Here’s the clue: This University of Lethbridge employee recently ticked a big item off of her bucket list by being a contestant on Jeopardy.
The Jeopardy episode featuring Sharon Lawson (BEd ’88), who provides administrative support in the Faculty of Health Sciences, is set to air on Wednesday, April 22. On Shaw, the show is available at 4:30 p.m. on Channel 76, at 5:30 on Channel 83 and at 8 p.m. on Channel 16.
“It was probably one of the coolest experiences of my entire life,” says Lawson.
While Lawson can’t say how she did on the show, she can talk about the experience of being a contestant.
Upon arriving, Lawson and the other contestants saw a life-sized cardboard cutout of Jeopardy host Alex Trebek and a several showcases featuring photos of celebrity contestants and past winners, along with all the Emmy Awards the show has won. After spending a couple of hours in the green room going over legal matters, rules and how the game would unfold, contestants were shown to the Jeopardy set.
“Walking out onto that stage was just mind blowing,” Lawson says. “It’s just as shiny as it looks on TV.”
Contestants were then led through a short rehearsal to get the feel of being on stage and using the buzzer. Typically, five games a day are taped and contestants are asked to bring a few changes of clothes in case they win consecutive games which would air on different days. Three games were taped in the morning and two after a lunch break.
“I’ve never been pushed so far out of my comfort zone,” she says. “I’m not used to being on camera and I hate being photographed. I’m thrilled the picture with Alex turned out as well as it did.”
One of the highlights for Lawson was meeting Trebek, who’s been battling pancreatic cancer for the past year.
“He’s very engaging and very nice and I thought he looked great considering what he’s been through in the last year,” says Lawson. “We talked about being Canadian.”
Before the game started, Lawson recalls feeling nervous. And when she saw what categories came up, she had a moment’s hesitation.

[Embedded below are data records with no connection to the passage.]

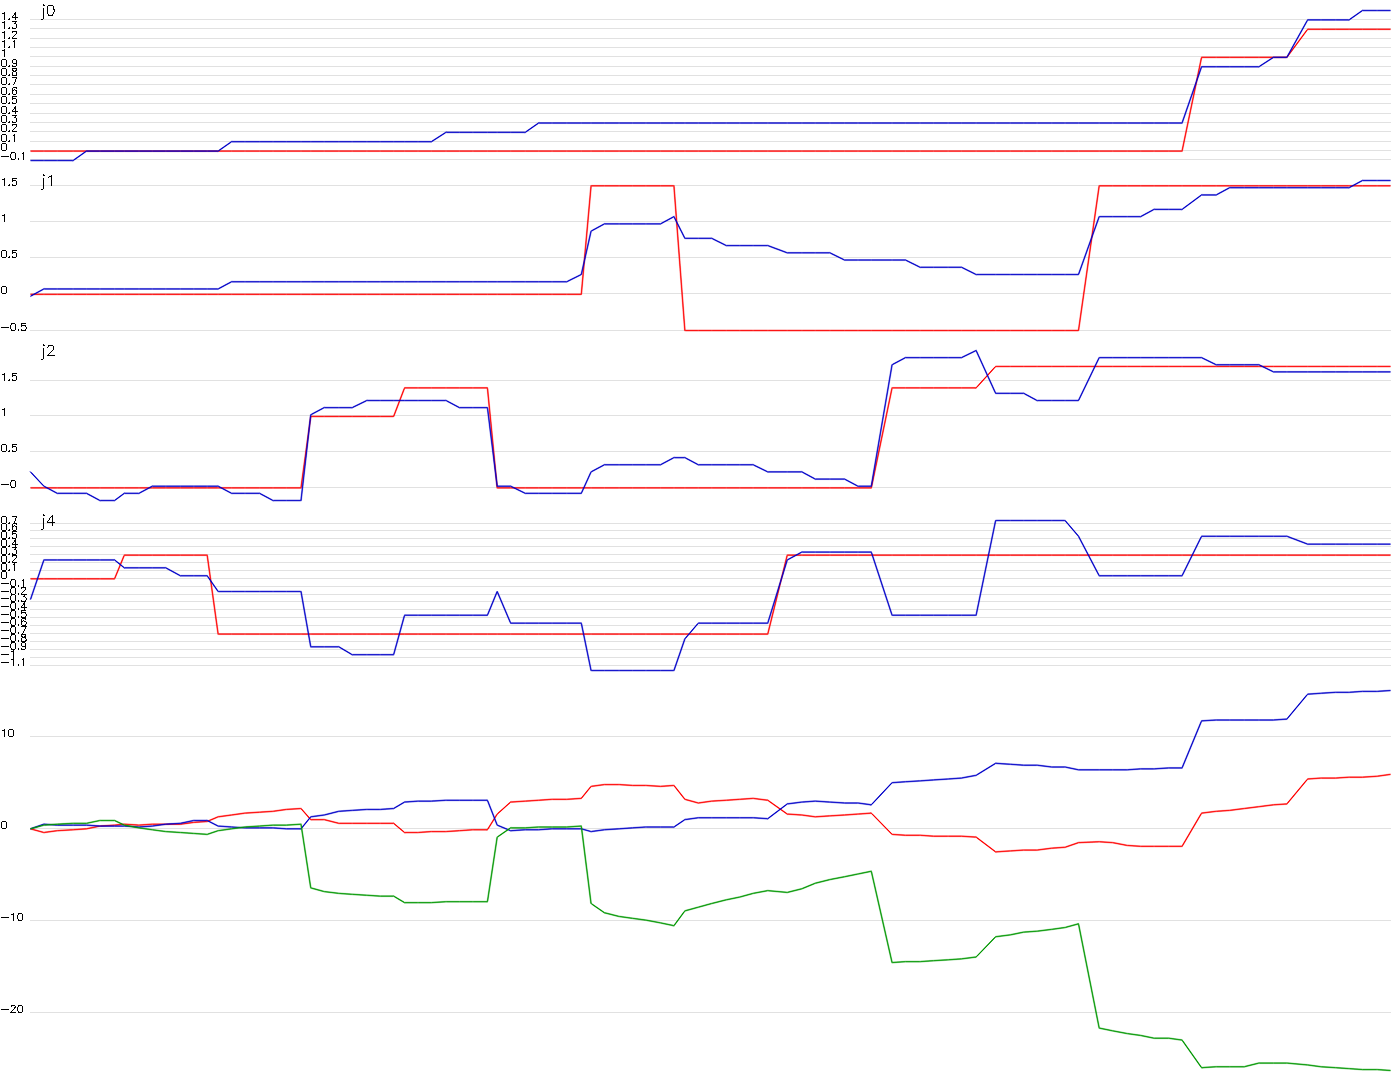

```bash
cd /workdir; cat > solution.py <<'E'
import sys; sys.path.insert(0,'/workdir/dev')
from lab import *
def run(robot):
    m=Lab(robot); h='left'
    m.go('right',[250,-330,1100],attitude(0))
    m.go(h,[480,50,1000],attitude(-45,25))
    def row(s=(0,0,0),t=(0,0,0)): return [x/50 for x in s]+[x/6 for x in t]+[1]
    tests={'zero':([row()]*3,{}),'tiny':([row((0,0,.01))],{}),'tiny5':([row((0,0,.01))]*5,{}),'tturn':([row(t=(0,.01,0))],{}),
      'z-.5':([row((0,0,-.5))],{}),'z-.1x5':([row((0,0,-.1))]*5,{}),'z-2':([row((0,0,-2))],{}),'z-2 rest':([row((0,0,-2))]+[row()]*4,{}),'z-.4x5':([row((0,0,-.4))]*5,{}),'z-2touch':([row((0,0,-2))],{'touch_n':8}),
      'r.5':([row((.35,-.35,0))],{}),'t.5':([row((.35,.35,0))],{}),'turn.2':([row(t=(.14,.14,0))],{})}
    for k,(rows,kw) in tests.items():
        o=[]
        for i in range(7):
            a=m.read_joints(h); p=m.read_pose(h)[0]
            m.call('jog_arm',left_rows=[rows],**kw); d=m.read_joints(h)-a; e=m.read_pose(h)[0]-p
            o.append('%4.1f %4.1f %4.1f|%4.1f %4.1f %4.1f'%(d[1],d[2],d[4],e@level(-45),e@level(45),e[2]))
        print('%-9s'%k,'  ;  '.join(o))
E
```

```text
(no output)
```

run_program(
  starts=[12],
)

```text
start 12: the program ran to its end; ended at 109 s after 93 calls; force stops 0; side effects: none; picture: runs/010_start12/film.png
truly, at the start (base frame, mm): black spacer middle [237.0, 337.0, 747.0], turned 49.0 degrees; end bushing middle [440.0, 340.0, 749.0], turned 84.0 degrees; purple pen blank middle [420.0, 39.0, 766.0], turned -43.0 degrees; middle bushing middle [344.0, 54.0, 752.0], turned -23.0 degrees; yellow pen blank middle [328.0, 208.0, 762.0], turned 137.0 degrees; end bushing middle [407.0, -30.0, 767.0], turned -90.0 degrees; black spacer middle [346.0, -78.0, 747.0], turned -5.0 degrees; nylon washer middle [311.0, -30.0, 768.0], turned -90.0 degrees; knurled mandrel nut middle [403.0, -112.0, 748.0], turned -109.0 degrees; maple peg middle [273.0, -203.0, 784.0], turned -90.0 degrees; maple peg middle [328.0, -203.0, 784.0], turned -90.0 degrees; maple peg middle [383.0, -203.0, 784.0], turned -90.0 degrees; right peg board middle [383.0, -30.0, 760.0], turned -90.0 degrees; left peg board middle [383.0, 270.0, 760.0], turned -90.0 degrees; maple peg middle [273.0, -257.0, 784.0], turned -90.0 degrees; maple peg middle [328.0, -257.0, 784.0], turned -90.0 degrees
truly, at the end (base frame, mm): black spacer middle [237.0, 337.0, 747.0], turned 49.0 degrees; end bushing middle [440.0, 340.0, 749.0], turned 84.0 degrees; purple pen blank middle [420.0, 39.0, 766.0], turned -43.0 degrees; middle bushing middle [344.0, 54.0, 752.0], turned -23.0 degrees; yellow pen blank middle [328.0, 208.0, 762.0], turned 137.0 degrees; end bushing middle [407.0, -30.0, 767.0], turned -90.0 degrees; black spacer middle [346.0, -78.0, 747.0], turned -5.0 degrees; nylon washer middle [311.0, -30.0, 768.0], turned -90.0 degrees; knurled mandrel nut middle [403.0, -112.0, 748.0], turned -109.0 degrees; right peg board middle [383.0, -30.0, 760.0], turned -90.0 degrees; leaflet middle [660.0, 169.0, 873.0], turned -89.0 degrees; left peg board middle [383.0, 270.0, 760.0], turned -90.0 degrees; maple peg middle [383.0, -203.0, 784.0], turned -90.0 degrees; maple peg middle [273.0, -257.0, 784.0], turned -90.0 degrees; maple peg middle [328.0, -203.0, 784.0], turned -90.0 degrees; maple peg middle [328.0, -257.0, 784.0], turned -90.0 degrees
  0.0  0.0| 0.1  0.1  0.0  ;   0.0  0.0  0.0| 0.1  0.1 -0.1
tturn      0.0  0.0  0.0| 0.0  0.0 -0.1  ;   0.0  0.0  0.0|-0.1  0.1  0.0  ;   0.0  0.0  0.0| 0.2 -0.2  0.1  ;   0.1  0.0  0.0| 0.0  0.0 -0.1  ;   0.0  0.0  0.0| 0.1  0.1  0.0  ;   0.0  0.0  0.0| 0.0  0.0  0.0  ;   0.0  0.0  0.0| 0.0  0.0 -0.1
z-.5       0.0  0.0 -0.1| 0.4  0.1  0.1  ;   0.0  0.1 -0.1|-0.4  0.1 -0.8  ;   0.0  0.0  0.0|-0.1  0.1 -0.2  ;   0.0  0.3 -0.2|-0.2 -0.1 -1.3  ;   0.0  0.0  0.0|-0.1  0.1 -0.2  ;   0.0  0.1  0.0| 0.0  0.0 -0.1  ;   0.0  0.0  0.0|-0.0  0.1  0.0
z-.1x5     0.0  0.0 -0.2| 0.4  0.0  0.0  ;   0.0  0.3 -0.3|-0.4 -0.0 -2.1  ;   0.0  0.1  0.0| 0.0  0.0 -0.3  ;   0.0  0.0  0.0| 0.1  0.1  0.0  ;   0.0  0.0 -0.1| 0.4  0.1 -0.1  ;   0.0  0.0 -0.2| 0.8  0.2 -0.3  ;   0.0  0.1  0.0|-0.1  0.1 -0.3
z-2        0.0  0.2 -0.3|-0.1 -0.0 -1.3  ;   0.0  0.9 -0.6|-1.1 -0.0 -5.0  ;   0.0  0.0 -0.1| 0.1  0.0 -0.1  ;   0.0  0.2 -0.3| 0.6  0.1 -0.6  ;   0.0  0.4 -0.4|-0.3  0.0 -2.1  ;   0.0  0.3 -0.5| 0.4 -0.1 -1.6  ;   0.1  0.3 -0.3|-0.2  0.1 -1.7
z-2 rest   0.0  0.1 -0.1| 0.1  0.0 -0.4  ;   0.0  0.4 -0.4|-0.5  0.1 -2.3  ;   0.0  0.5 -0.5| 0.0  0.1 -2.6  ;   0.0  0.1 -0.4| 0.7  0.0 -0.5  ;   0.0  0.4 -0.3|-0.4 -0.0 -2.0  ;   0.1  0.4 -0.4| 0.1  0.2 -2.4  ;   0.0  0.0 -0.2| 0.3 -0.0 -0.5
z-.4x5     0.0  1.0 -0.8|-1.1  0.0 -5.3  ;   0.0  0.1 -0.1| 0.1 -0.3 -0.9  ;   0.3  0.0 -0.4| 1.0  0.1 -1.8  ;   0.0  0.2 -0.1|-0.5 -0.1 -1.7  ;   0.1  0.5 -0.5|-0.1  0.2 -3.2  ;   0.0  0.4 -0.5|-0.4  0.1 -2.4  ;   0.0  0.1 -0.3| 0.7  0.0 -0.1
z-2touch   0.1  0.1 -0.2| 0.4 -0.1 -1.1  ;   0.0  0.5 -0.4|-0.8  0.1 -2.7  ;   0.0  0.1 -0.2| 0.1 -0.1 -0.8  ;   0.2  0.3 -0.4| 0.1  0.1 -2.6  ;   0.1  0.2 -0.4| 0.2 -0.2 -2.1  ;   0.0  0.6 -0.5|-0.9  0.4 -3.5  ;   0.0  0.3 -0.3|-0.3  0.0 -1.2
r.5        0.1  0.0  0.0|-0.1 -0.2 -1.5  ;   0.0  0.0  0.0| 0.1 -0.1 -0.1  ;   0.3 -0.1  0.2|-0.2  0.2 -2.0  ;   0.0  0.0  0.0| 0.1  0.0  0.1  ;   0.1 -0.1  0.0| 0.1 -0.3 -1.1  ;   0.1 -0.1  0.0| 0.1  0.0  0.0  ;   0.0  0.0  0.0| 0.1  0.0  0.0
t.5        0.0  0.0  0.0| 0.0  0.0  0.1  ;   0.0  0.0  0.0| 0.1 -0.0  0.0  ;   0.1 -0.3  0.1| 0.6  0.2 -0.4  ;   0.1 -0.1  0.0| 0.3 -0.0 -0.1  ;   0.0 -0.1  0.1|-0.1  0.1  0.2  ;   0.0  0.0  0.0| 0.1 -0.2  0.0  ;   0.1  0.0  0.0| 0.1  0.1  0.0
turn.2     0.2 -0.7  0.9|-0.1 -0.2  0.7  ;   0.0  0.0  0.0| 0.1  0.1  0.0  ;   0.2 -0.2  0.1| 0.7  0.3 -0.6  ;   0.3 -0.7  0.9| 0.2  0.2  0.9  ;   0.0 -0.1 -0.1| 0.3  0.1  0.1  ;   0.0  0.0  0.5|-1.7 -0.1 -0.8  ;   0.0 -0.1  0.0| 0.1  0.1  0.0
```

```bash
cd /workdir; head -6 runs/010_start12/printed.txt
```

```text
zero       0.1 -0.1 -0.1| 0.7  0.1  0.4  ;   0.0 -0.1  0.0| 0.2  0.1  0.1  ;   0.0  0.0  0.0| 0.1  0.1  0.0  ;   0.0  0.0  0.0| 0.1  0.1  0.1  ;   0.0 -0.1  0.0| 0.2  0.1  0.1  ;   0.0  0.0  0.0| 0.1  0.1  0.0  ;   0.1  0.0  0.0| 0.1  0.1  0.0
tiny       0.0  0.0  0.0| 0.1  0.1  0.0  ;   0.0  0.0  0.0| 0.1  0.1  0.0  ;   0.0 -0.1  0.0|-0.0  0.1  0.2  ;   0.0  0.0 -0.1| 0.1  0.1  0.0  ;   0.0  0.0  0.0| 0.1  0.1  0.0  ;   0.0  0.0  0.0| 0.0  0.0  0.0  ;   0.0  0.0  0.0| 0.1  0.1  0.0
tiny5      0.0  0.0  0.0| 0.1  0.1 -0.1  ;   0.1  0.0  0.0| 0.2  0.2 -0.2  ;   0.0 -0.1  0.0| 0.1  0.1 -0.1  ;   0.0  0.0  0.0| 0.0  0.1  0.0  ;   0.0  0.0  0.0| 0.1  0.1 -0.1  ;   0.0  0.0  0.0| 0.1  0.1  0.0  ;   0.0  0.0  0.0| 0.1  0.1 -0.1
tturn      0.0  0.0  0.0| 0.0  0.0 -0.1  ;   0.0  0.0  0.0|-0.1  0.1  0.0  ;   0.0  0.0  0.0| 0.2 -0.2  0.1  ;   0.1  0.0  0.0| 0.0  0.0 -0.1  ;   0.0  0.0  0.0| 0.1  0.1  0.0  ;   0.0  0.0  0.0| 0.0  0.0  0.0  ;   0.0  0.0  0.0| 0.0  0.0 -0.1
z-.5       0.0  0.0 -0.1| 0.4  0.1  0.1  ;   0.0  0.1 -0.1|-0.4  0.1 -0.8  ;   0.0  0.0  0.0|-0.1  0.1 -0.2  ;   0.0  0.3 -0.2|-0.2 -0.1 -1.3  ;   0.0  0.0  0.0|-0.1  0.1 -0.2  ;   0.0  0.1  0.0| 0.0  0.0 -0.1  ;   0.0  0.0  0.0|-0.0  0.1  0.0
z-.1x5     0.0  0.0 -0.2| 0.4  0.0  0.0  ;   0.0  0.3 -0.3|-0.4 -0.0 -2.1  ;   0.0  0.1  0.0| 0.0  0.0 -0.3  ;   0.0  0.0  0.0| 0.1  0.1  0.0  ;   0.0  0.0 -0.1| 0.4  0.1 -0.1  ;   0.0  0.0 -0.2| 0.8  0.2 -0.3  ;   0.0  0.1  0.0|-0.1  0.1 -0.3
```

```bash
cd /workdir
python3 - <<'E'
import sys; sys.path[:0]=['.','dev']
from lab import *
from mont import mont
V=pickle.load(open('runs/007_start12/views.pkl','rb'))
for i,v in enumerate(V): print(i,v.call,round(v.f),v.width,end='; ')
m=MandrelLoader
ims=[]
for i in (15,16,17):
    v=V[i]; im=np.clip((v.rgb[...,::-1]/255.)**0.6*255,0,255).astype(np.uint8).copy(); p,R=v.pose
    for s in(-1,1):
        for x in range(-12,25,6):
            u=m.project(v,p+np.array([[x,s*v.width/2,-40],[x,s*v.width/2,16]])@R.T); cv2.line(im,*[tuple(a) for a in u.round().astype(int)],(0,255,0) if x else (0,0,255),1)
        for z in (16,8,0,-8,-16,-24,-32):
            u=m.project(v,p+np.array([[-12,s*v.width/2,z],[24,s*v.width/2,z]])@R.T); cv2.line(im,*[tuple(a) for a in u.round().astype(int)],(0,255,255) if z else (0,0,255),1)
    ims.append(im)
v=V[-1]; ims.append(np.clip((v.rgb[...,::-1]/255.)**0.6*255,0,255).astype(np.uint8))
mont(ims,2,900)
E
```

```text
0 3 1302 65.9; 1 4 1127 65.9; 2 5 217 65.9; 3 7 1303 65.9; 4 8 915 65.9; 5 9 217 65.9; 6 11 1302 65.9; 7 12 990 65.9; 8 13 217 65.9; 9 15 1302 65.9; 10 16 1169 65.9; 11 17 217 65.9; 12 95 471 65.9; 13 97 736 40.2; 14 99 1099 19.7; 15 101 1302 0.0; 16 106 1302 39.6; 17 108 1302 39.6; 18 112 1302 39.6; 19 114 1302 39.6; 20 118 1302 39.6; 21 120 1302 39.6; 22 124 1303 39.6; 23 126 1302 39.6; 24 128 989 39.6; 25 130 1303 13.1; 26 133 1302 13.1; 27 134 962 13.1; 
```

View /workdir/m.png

“The categories were not what I would’ve picked, but I thought ‘It’s OK,’” she says. “Once the game started, I forgot about being nervous. It was almost like an out-of-body experience. You have to be really quick on the buzzer and really be in the zone.”

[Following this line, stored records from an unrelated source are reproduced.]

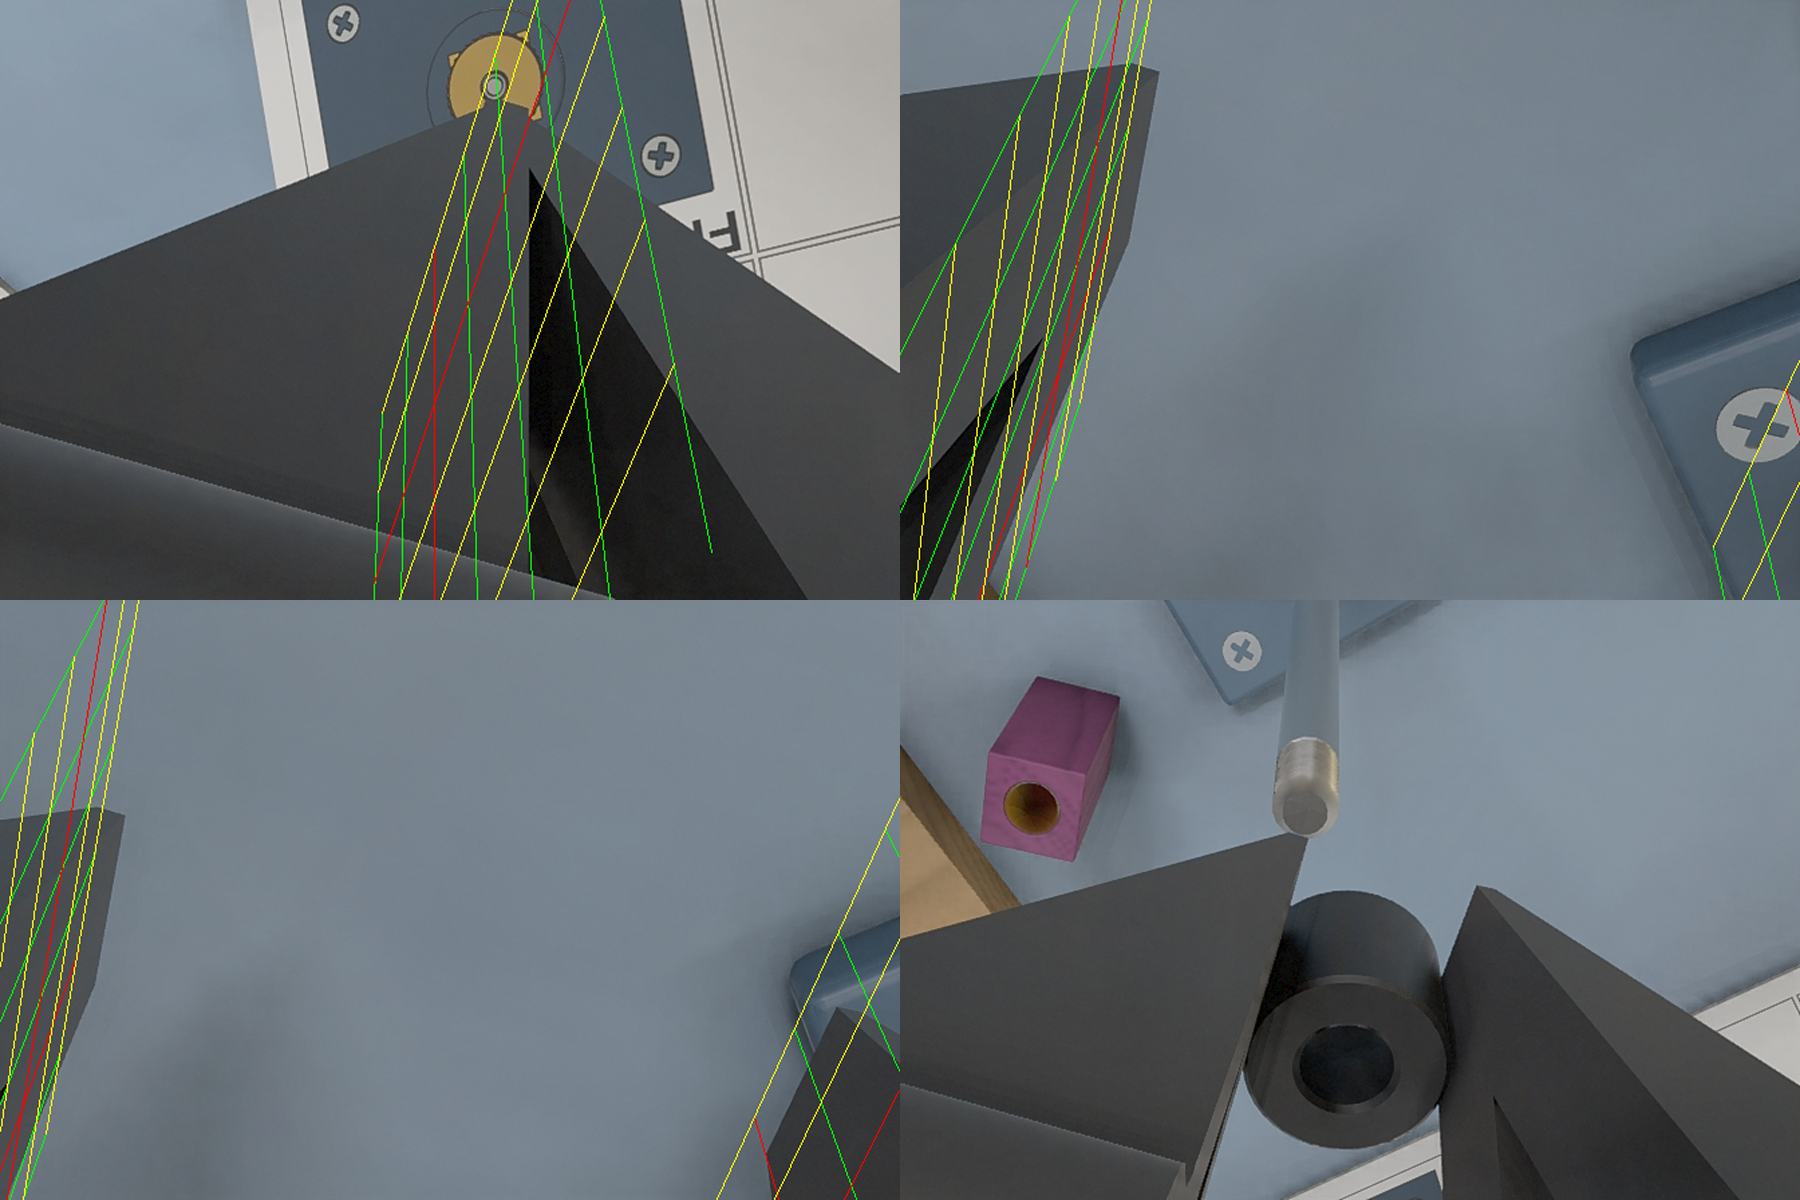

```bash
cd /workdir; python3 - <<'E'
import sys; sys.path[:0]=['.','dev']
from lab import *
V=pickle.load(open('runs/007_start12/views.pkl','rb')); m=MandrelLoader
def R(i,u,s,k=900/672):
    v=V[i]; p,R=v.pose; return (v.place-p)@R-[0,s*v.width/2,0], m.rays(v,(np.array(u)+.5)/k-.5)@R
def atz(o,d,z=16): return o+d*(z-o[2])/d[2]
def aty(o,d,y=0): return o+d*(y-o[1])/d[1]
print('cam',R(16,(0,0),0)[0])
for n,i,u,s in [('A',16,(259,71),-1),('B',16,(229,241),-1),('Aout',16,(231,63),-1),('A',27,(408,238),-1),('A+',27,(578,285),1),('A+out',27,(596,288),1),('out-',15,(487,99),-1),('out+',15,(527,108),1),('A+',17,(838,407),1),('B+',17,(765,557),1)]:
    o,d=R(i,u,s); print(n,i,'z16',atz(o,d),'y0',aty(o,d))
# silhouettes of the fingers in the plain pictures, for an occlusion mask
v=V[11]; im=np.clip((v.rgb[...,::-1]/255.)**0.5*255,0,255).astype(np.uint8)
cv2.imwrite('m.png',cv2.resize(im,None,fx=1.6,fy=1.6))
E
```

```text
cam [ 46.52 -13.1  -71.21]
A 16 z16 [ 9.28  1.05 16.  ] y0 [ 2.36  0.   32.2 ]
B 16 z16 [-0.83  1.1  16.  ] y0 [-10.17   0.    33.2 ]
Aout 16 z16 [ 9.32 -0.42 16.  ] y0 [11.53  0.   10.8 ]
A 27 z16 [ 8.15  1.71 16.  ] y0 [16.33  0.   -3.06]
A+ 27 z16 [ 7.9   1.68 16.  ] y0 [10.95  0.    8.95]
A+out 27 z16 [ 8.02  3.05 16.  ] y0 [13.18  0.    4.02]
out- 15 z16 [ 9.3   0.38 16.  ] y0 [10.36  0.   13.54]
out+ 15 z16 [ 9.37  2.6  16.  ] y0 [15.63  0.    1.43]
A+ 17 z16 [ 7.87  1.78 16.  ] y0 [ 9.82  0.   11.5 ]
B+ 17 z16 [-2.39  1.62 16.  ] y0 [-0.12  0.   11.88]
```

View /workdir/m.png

Without going into details, Lawson says she’s OK with her performance on the show and she figures her love of reading helped her out.

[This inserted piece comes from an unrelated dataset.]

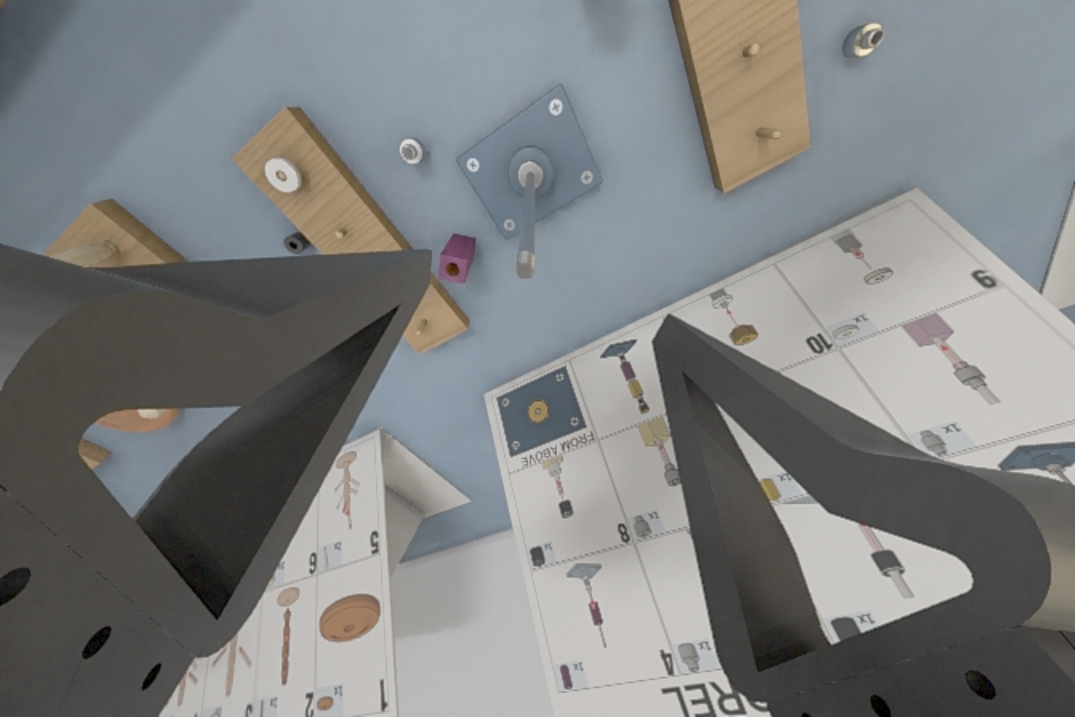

“I’ve been reading since I was three and I read a lot,” Lawson says. “You could say I’m a voracious reader and I read a wide variety, everything from Chick Lit to historical fiction and pop culture. I seem to have a head for useless trivia and that I think is pretty key.”
A standard part of the show is when Trebek has an informal chit-chat with contestants. Lawson had to provide some topics as part of her application package, like the fact that her cat is leash trained, that she’s golfed with two members of the Nitty Gritty Dirt Band, that she studies medieval history at Cambridge in the United Kingdom during her holidays, and that she, as someone who was adopted as a baby, has tracked down cousins on both sides of her biological family. The last one was the topic of choice for Trebek.
Lawson says she’s been a devoted fan of Jeopardy for years. In the late 1990s, she watched and played along with Rock & Roll Jeopardy and found she knew a lot of the answers. She came to the same conclusion when she watched Jeopardy. Her bid to be a contestant started in 2017 when she and a friend took the show’s online test. Towards the end of January, 2018, Lawson received a contestant audition invitation. At the end of February, she and 24 others auditioned in Vancouver and learned they would be in the contestant pool for the next 18 months. But when August 2019 arrived and Lawson hadn’t heard anything, she signed up for the online test again in January 2020, figuring she’d have to start the whole process all over again. The day before that online test, Lawson got the call to tape the show February 17 and 18.
“The whole thing from start to finish was a lot of fun,” she says.